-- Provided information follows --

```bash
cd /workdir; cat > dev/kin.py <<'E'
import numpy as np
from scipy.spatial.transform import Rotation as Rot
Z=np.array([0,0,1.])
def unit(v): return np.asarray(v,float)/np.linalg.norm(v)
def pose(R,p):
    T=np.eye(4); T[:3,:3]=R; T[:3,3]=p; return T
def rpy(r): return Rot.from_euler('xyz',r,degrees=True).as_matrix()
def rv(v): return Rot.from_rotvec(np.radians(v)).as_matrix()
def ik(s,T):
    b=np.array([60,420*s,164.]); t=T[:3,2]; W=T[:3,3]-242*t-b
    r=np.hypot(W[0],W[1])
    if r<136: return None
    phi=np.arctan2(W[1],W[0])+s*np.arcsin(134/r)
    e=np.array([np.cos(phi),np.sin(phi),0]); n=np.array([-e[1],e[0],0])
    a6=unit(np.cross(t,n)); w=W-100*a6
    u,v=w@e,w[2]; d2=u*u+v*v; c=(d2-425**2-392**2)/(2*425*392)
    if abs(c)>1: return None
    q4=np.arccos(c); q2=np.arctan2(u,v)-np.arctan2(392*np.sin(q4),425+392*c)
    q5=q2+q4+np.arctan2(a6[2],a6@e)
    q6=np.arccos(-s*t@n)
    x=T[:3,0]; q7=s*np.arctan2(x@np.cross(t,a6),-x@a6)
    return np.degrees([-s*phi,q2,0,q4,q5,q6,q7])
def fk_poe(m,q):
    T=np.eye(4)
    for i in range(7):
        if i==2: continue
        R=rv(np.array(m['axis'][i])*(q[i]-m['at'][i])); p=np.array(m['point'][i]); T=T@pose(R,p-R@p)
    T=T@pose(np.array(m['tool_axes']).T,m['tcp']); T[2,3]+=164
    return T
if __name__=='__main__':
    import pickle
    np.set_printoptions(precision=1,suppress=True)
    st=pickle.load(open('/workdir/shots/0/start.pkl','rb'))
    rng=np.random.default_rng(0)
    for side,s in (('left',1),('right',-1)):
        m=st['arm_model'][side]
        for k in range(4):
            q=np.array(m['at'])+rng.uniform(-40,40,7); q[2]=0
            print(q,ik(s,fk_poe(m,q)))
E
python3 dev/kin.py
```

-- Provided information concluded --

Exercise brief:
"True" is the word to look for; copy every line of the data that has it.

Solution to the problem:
def rpy(r): return Rot.from_euler('xyz',r,degrees=True).as_matrix()
    np.set_printoptions(precision=1,suppress=True)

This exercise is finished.